25 June 2007

Passing On Re-Gifters

For reasons as untraceable as a mistake in a sodoku puzzle, I find myself on the mailing list for Minx, DC Comics's imprint for graphic novels aimed at adolescent girls. Not being an adolescent girl, I haven't known quite what to do with these advanced copies. Every so often I would peek inside one and then tiptoe away, as if I'd accidentally started to push open the door of the wrong restroom.

Then one volume caught my eye for the wrong reason (maybe tomorrow), and it contained an appealing sneak peek at another book, and I found I had a copy of that, too, so I read it.

And enjoyed it. That comic is Re-Gifters, by Mike Carey, Sonny Liew, and Marc Hempel. The story involves a martial-arts tournament in a multiethnic, working-class Los Angeles neighborhood. Heroine Jen (Dixie) Dik Seong is a black belt with an unrequited crush on a boy in her dojo and a dose of attitude for everyone else.

I didn't care for a similarly grumpy adolescent in Abadazad, but the preview that caught me up included a healthy dose of wisecracking best friend for perspective. The illustration style also intrigued me. It wasn't big-eyed manga wannabe, nor jaded realism, nor deliberately distorted underground, nor musclebound superhero, nor any other style I could easily classify.

One provocative aspect of Re-Gifters is that none of its creators is from Los Angeles. In fact, two aren't even American. Writer Mike Carey is a Londoner. Penciler Sonny Liew is a Malaysian with English and New English education who now lives in Singapore, and inker Marc Hempel is in Baltimore. And Carey told Newsarama last week, "I’m so far from being an expert on any of the martial arts stuff that it isn’t even funny. . . . As a Brit writing about Southern California, I’m never going to get all the details right. Can I capture the Korean-American experience? Of course not! I couldn’t even make a decent fist of the Korean-British experience."

And as to Liew and Hempel's graphics, Carey said:

Sonny was reluctant to let anyone else ink his stuff on [previous collaboration My Faith in] Frankie, but when he saw Marc’s sample pages he was really pleased with how it worked. He does very detailed pencils, and to some extent Marc abridges some of that detail, but he captures the essence and the essence is absolutely beautiful. It’s one of these fortuitous pairings that seems inevitable in retrospect.
Now my real challenge: figuring out whom to pass Re-Gifters on to. Because with that title I really shouldn't keep it on my shelf.
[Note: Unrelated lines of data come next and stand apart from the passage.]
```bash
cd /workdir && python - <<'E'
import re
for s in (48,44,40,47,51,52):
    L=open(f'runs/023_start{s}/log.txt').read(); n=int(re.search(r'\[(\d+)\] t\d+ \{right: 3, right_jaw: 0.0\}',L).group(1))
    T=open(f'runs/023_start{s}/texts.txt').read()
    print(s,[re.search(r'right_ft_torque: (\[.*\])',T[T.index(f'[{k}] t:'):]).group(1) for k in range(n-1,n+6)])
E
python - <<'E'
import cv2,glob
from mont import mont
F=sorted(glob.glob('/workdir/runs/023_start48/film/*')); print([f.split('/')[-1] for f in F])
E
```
(From that first batch of Minx comics, I later read The PLAIN Janes, written by Cecil Castellucci and illustrated by Jim Rugg. It was fine, but I didn't feel it added up to a full meal--more a graphic short story than a graphic novel. Here's the Tea Cozy Interview with Castellucci.)


Unknown said...

If you ever figure out how you got on the mailing list for Minx please feel free to let me know how to go about it.

J. L. Bell said...

I actually tried to trace back the history yesterday, and found I couldn't.

Meanwhile, I see Scholastic sent you its new book about Paul Revere but hasn't sent a review copy to Boston 1775.

So things are tough all over.

Unknown said...

Ah, yes. The Paul revere book. That was... er... intercepted by me. Totally by accident, you understand.

J. L. Bell said...

Ah, much as with British officers on the road between Lexington and Concord. Quite, quite.

Lee said...

Enjoyed this post, corned beef hash indeed.